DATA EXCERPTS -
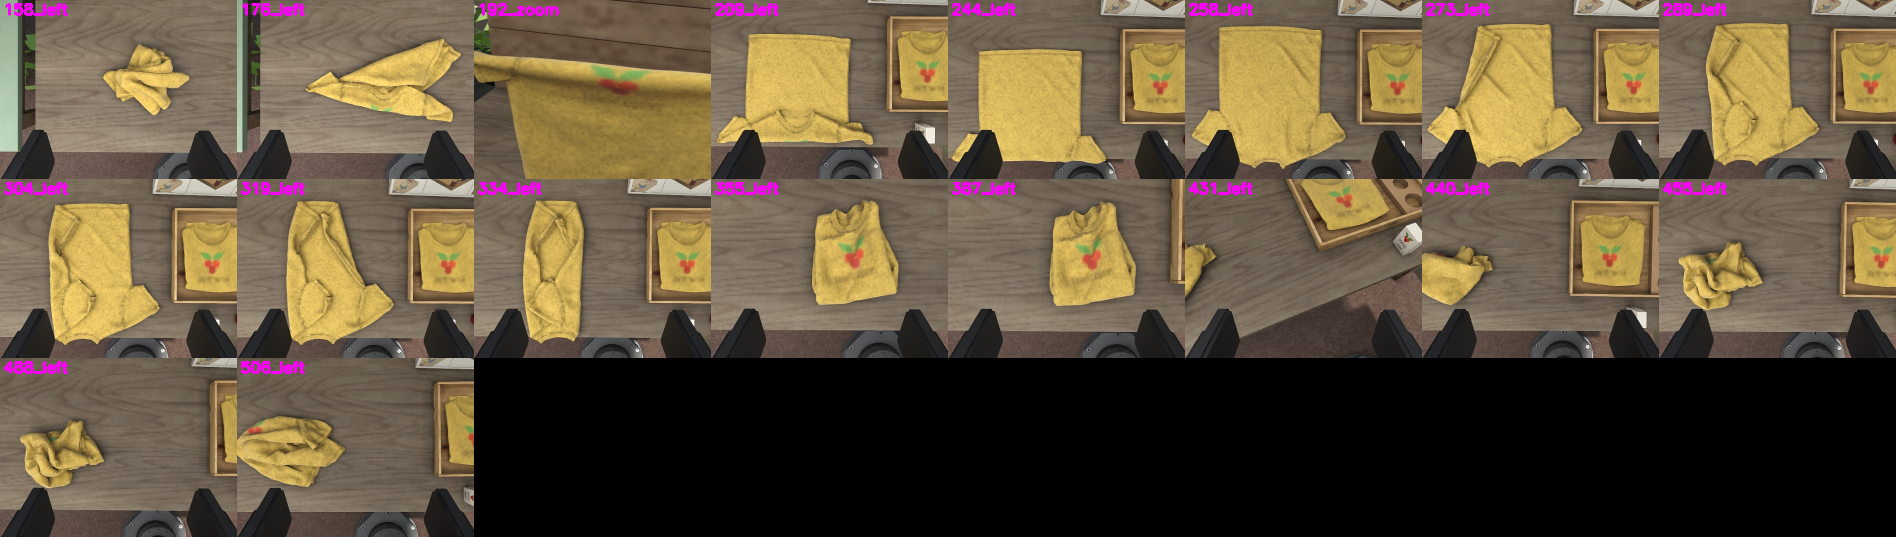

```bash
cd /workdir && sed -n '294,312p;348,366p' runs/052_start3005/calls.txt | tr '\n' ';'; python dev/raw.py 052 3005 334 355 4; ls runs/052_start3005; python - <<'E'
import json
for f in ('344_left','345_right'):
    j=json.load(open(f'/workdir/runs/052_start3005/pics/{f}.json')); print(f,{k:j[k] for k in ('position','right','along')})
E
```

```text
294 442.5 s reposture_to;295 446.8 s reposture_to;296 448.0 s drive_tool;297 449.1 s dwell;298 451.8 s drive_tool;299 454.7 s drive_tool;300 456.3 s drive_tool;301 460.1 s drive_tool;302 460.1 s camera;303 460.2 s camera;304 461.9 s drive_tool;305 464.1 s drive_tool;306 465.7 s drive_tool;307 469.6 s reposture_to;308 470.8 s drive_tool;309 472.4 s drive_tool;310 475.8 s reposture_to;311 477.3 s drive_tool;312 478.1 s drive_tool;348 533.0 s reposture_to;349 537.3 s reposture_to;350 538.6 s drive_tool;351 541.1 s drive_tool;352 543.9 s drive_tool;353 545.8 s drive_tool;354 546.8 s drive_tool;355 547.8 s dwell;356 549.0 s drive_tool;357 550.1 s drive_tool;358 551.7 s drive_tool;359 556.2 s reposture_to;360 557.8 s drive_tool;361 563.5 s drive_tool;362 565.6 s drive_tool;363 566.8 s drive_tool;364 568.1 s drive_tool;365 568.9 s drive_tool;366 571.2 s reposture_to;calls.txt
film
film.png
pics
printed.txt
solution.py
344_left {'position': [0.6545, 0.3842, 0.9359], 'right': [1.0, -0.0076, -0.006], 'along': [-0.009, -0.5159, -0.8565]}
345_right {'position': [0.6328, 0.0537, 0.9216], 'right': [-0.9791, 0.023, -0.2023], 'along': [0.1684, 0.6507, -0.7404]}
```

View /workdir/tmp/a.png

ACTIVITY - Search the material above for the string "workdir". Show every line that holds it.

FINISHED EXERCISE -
cd /workdir && sed -n '294,312p;348,366p' runs/052_start3005/calls.txt | tr '\n' ';'; python dev/raw.py 052 3005 334 355 4; ls runs/052_start3005; python - <<'E'
    j=json.load(open(f'/workdir/runs/052_start3005/pics/{f}.json')); print(f,{k:j[k] for k in ('position','right','along')})
View /workdir/tmp/a.png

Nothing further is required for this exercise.